The longer you spend in the new China, watching the oxyacetylene lamps on the building sites at 3 a.m., the clearer it is that Francis Fukuyama was wrong when, in 1989, he pronounced that the fall of Soviet communism meant the end of history. Systematically, methodically, and with the connivance of their entire political establishment and their growing bourgeoisie, the Chinese are making a mockery of the claim that free-market capitalism and democracy must go hand-in-hand. Which is why, finally, I do not altogether go along with those who have suggested that the next century will belong to China, or that China will somehow rule the planet.
It is true that the new China is a wonderful place, and certainly a lot better than the old communist China, and with the growing international renown of their economic performance the Chinese are gaining in confidence and spiritual hope. It is also true that Chinese competition is a huge challenge for us in Western Europe, and certainly a useful hobgoblin for those of us who think that Gordon Brown’s Labour party is eroding our competitive edge.
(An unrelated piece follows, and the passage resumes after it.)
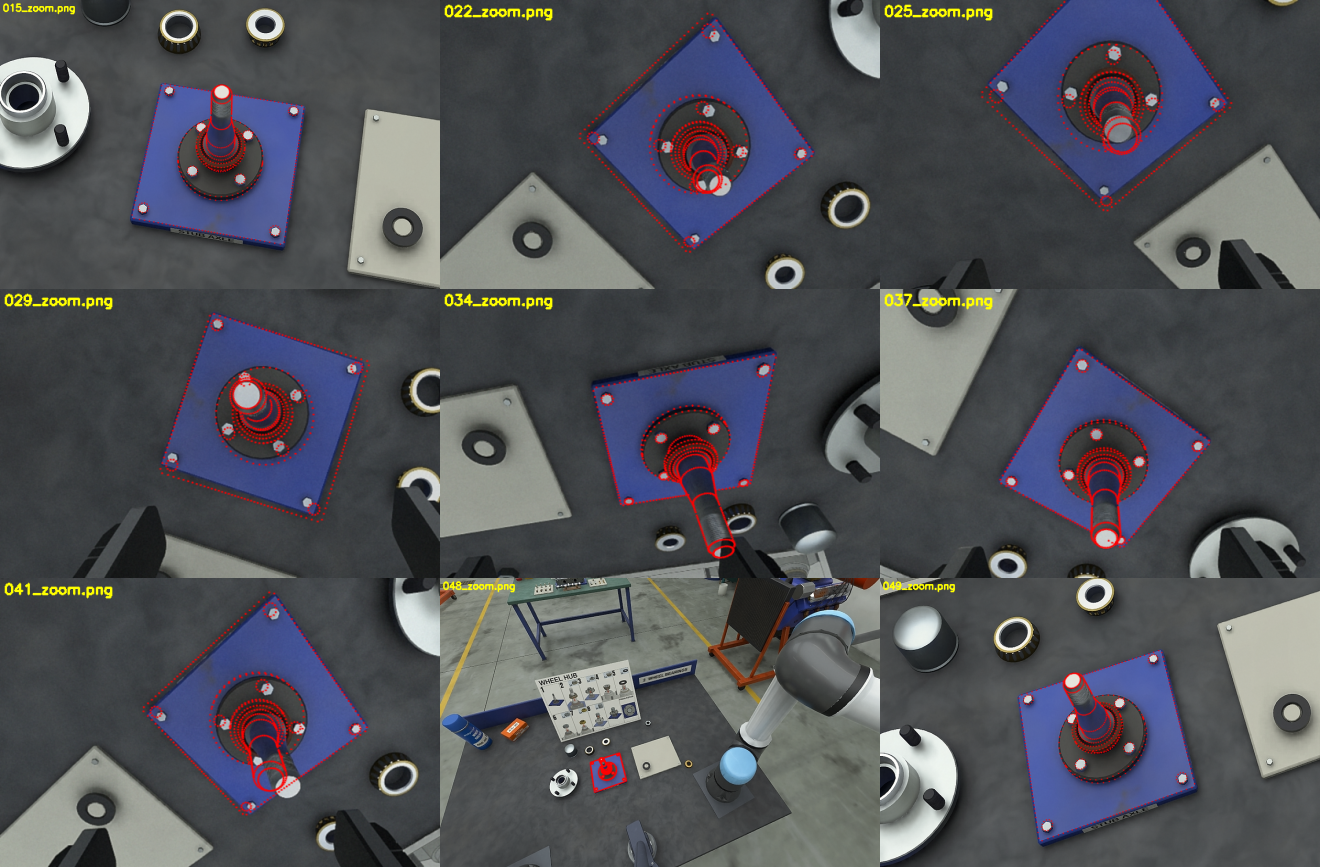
But with Chinese per capita GDP still only $1,000 per year, and with all the corruption and inefficiency still generated by a one-party state, I am not yet convinced that we need to force all our children to learn Mandarin. If China is really to rule the world, she will need two things that America now has in superabundance: hard power and soft power.
As a military power, China is still relatively insignificant (her defence spending is smaller than that of the UK); and as for soft power — cultural projection abroad — what can China boast, apart from the occasional arrival in London of the state ballet or the Beijing People’s Circus? It is a tragic fact that every year thousands of Chinese undergo surgery to make their features more Western. To see how remote is the day of Chinese cultural dominance, ask yourselves how many Westerners would have surgery to make themselves look more Chinese.
Soft power — cultural influence — is ultimately impossible without an appealing international brand, and for the foreseeable future China’s international brand will be vitiated by her domestic political arrangements. China will never rule the world as long as the Forbidden City is adorned with the face of the biggest mass murderer in history. In the words of John Lennon, ‘If you go carrying pictures of Chairman Mao/ You ain’t gonna make it with anyone anyhow.’